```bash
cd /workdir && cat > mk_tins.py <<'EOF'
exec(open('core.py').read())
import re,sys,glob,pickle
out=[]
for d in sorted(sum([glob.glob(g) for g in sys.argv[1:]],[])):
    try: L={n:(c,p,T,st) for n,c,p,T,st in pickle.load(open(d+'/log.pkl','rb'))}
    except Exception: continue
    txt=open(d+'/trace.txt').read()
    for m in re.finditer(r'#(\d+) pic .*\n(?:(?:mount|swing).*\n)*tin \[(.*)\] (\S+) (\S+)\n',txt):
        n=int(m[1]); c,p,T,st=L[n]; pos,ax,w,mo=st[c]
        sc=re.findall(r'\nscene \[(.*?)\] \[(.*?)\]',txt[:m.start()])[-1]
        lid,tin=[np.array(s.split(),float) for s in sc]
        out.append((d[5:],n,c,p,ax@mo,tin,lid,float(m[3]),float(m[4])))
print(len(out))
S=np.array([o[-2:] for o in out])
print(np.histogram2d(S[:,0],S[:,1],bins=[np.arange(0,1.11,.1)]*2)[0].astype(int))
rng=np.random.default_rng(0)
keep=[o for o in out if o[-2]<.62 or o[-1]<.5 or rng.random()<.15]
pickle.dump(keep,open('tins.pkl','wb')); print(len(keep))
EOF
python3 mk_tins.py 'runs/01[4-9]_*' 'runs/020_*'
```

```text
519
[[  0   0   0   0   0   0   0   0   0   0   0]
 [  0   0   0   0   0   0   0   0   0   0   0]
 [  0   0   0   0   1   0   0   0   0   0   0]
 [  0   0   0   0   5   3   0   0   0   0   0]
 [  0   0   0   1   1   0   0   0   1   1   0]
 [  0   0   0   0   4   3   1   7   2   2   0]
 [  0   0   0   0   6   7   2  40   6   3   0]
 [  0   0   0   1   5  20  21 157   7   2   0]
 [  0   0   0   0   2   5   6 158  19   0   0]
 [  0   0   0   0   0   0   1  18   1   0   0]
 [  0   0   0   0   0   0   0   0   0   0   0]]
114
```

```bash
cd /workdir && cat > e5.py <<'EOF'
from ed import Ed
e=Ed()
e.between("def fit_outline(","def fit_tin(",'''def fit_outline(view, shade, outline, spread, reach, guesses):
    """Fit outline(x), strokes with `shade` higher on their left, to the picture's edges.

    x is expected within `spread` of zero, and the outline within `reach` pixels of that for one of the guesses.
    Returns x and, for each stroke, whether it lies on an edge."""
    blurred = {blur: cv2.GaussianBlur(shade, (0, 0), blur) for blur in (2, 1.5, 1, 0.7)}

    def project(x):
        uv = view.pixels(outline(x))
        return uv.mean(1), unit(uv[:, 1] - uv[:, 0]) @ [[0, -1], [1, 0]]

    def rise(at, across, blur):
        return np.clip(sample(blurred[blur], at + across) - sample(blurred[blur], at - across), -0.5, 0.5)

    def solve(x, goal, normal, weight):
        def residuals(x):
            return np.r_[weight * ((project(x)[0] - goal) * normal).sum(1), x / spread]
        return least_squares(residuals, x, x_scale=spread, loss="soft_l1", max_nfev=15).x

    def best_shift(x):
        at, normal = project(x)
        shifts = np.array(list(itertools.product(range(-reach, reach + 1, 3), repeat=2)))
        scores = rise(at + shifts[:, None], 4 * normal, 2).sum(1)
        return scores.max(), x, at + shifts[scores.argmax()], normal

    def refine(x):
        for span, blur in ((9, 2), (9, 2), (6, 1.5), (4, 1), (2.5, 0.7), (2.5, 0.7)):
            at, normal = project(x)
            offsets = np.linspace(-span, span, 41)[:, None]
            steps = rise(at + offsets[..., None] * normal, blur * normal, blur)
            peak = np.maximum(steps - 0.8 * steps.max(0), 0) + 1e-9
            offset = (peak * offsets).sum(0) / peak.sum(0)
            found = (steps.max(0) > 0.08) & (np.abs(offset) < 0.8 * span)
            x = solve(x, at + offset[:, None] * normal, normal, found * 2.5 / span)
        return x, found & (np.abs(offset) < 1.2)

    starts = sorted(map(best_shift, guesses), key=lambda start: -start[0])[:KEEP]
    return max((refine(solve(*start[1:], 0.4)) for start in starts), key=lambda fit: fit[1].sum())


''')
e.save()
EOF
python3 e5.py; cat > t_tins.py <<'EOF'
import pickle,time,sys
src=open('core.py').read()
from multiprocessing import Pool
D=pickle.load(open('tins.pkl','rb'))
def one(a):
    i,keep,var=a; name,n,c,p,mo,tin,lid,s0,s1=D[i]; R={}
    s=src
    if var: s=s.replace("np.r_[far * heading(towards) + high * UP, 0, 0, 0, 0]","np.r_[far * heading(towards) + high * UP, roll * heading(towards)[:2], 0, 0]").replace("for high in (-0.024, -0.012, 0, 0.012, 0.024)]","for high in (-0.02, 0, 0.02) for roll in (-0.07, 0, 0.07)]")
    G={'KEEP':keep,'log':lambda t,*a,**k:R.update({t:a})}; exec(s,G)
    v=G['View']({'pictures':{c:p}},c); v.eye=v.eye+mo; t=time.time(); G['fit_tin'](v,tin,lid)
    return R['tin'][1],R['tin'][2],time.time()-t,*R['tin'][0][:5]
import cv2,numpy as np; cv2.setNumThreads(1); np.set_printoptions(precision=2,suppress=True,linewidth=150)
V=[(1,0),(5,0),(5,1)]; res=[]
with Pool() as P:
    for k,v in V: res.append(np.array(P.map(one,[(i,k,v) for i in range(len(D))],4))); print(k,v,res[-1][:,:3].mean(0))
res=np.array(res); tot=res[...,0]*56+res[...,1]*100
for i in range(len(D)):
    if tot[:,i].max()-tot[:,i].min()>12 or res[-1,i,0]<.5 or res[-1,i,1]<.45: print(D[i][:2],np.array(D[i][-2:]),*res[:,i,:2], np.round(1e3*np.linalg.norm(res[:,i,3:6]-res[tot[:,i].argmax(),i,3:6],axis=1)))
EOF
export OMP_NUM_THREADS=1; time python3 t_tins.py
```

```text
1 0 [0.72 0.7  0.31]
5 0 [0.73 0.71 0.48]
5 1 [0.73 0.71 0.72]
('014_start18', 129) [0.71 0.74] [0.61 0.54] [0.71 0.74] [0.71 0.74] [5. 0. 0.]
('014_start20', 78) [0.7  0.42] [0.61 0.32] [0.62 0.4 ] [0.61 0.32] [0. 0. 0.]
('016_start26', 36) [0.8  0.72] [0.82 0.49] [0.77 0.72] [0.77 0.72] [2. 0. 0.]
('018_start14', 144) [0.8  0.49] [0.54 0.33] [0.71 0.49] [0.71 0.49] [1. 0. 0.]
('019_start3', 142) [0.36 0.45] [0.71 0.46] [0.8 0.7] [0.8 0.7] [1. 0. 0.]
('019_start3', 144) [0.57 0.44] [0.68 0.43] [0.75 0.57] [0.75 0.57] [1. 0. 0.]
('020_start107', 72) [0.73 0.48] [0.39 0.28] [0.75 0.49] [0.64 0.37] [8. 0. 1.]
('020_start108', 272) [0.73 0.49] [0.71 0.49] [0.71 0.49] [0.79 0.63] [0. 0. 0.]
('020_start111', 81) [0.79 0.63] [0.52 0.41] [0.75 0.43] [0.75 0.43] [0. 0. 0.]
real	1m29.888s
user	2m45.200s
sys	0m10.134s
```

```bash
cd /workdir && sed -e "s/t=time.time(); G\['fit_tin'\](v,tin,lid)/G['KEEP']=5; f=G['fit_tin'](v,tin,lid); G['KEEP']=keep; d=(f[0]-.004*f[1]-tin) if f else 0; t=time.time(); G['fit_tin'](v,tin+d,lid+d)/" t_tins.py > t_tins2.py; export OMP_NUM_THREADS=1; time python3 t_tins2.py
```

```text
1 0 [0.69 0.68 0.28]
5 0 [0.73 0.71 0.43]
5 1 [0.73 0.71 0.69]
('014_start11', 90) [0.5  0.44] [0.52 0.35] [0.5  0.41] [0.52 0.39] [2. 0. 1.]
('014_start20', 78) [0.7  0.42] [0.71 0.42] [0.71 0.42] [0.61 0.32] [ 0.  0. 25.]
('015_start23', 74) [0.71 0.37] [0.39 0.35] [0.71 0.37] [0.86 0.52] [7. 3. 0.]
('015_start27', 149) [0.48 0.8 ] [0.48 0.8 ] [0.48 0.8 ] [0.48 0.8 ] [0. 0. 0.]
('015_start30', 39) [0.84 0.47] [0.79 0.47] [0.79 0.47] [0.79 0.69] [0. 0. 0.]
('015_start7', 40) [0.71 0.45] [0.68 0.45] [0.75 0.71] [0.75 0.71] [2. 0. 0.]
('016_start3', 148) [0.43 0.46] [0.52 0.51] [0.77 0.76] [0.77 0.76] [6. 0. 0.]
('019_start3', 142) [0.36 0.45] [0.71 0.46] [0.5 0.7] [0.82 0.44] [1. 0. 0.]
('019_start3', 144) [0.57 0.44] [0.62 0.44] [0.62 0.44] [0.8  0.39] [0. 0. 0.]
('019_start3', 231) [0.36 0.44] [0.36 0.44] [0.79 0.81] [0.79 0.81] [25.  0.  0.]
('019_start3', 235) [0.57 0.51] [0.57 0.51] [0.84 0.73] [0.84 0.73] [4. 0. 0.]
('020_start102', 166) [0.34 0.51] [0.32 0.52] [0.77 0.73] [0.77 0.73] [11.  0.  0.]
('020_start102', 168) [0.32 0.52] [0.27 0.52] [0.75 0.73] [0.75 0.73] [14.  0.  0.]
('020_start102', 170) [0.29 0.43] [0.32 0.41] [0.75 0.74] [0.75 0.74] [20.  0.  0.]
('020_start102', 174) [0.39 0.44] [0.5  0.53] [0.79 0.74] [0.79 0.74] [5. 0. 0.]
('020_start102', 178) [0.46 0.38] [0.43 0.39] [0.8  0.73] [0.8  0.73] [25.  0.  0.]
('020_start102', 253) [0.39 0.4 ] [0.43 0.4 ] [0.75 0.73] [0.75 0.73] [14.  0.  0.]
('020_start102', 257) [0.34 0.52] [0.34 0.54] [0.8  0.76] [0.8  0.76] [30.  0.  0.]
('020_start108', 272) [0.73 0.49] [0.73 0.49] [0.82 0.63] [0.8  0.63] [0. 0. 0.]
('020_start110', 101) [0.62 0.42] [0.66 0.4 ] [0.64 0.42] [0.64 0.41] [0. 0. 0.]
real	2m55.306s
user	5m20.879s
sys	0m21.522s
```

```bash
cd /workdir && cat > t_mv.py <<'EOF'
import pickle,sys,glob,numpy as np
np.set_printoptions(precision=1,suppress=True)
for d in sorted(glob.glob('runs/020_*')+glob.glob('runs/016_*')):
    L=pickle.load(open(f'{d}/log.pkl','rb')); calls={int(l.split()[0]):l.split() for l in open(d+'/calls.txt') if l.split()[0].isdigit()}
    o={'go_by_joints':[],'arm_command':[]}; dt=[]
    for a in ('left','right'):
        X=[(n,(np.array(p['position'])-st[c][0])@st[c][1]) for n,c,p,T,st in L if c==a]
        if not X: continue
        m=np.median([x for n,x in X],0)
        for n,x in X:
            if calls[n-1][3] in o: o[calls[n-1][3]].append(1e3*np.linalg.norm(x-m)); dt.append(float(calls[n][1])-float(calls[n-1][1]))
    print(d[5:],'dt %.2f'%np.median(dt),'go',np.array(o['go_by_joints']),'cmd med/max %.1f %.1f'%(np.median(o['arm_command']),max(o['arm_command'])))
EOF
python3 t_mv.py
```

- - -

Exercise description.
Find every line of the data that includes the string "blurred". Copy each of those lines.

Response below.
    blurred = {blur: cv2.GaussianBlur(shade, (0, 0), blur) for blur in (2, 1.5, 1, 0.7)}
        return np.clip(sample(blurred[blur], at + across) - sample(blurred[blur], at - across), -0.5, 0.5)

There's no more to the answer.